It's important to remember that Senator Kerry is viewed from within his campaign pretty much the same way he is viewed by Mickey Kaus and Ellisblog. They think he's a stiff! They were surprised that he won Iowa (they thought the Edwards surge would catch them there) and they were amazed that he won New Hampshire more or less without a fight. And they've been stunned that the others have basically let him keep on winning. What they dread most of all is negative momentum, because (let's face it) the candidate has no strong base of support within the party. They're only for him because he's winning. Once he starts losing, he's a loser.(Ellis's emphasis, by the way.) When "electable" is the watchword, the last thing you want to do is trend downward. And Kerry's glass jaw is that he's the "good enough" candidate. He'll do in a pinch; he's the biggest name. But who could blame primary voters for having a wandering eye?

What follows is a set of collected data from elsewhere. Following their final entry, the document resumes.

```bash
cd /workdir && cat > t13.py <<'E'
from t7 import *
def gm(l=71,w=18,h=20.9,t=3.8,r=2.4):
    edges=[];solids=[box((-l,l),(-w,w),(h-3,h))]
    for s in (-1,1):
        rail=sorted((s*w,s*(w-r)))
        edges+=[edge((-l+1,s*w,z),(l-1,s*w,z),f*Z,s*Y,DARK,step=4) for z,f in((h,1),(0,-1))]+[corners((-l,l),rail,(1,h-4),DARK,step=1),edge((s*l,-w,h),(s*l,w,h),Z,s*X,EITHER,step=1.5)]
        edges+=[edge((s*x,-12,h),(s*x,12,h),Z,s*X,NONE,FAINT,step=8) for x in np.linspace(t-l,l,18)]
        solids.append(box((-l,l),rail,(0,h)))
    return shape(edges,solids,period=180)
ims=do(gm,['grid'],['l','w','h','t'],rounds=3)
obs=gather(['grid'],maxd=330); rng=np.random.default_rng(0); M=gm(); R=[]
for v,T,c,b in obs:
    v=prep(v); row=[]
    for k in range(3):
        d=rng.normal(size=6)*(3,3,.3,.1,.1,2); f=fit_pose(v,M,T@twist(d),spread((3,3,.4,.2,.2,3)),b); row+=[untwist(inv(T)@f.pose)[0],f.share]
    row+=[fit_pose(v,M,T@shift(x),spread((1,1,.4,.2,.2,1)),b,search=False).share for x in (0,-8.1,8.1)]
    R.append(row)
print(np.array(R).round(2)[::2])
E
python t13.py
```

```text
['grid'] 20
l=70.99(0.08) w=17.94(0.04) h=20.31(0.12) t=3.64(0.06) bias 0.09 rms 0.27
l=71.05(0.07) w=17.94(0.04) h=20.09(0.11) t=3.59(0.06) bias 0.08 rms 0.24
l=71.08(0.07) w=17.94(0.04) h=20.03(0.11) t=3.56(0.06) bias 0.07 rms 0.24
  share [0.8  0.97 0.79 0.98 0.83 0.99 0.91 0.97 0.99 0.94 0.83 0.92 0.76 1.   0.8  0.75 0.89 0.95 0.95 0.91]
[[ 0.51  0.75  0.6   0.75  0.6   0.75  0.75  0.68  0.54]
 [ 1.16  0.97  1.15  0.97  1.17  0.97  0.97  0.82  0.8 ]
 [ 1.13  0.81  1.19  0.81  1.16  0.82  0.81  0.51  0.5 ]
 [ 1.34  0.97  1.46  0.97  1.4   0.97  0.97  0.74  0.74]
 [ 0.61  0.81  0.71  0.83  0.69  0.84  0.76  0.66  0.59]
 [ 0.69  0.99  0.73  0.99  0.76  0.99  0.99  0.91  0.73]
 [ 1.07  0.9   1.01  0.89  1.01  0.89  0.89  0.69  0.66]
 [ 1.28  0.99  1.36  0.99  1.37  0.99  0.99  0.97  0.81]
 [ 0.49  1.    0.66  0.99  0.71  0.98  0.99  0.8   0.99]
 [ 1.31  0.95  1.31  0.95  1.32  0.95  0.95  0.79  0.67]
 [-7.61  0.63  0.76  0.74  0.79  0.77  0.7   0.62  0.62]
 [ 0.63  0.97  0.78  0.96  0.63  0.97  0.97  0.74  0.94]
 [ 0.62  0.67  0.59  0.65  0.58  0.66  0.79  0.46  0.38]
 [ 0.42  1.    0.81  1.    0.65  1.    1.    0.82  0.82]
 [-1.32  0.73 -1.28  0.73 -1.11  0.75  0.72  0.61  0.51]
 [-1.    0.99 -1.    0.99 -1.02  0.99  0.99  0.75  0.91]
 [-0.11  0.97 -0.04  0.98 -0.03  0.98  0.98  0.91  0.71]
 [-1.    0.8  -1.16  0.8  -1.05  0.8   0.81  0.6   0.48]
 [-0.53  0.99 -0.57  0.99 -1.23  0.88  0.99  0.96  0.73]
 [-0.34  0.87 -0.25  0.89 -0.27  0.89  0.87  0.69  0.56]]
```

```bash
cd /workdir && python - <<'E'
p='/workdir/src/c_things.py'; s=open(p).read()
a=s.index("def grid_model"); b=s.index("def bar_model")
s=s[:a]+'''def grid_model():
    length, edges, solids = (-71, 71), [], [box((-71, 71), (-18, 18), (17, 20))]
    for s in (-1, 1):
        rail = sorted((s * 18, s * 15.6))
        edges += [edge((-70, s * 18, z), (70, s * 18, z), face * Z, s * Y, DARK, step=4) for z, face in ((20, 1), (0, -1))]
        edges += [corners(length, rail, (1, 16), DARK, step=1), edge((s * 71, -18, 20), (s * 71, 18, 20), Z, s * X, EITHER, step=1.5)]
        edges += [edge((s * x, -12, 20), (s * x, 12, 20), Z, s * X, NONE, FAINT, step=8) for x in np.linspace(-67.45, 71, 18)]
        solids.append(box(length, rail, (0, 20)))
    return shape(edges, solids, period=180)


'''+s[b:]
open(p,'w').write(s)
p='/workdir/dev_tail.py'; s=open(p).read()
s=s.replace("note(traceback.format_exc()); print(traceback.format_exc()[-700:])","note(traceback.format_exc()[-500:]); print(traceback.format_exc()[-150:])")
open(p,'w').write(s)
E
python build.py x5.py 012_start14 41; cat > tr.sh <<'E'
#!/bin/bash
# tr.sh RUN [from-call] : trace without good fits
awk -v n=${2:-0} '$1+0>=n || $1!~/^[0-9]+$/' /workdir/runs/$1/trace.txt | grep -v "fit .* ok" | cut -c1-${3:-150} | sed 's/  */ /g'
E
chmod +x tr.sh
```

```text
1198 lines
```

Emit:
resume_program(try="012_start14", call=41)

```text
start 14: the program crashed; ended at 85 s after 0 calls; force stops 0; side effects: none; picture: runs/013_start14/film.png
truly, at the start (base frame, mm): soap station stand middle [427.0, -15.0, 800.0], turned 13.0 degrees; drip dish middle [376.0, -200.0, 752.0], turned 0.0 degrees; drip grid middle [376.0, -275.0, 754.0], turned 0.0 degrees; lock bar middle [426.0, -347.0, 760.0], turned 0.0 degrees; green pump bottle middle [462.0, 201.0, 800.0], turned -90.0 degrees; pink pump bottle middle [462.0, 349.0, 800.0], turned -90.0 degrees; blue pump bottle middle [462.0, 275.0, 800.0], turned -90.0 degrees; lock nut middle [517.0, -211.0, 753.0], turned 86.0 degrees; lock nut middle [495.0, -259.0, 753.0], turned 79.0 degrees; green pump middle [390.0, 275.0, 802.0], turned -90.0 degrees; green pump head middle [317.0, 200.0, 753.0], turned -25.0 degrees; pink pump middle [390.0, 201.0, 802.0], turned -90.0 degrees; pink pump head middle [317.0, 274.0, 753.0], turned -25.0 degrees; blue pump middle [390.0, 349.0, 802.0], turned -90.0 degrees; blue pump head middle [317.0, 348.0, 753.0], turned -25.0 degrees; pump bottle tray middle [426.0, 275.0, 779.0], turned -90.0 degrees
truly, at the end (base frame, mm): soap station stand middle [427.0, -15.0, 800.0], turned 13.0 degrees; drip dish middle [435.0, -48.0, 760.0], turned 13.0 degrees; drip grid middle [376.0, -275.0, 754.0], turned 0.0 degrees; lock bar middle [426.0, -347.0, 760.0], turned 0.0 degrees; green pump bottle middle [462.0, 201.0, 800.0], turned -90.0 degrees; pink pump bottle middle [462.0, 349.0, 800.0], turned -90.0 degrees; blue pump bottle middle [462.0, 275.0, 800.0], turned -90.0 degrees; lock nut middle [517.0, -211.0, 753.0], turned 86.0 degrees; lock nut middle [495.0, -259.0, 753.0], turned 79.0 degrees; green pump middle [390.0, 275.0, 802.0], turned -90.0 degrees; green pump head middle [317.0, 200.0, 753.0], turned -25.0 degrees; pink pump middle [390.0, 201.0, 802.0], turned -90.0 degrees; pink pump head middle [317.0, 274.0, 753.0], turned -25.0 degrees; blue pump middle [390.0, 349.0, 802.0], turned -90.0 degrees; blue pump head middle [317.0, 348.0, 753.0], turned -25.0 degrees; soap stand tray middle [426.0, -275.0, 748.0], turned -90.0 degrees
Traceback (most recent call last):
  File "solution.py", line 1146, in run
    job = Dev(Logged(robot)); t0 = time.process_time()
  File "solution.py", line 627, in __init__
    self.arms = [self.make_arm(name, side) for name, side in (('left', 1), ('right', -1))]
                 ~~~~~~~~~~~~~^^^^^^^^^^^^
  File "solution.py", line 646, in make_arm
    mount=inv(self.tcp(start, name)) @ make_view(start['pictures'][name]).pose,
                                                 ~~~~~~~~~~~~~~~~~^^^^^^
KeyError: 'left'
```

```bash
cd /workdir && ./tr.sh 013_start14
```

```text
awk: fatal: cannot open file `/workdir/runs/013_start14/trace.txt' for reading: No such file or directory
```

Wouldn't it be amusing to see yet a third "frontrunner" in this race? Now, I doubt that Edwards can pull it off. A lot of the establishment held their money close during the Dean episode. Once Kerry knocked off Dean in Iowa and New Hampshire, that money loosened up and began to flow Kerry's way. We hear a lot about buyer's remorse; an equal phenomenon is buyer's rationalization, the way we spin ourselves that we really did make the right choice, get the best deal, etc. Thus, I think the non-Clinton establishment of the party is happy enough with Kerry and is unlikely to abandon that support, particularly in the establishment (and delegate-rich) liberal states of New York and California. Back to Ellis:
So the Kerry campaign has to kill this Edwards thing now. That's why they stepped on Edwards's speech last night. That's why Ellisblog thinks they will go negative on Edwards quickly. Because no one in the Democratic Party harbors any deep affection for Senator Kerry, negative momentum can kill his candidacy. Given that reality, the way for Kerry to win (for sure) is to get ugly, fast.I was thinking, similarly, that Kerry has to win a convincing Super Tuesday; he doesn't want to limp this thing along. I'm not convinced, though, that going negative on Edwards will work. This week was an abberation, with an almost-scandal checking Kerry's stride -- but he survived. If I were advising him, I'd be the stay-the-course voice. Look at what going negative did to Gephardt and Dean in Iowa. Wisconsin is a small, oddball state. Leverage the establishment instead, and be willing to cede some eccentric heartland states to Edwards. Win California. Win New York. Win Maryland and Ohio. Then spend March 3rd in your home state holding nearly enough delegates for a first ballot nomination.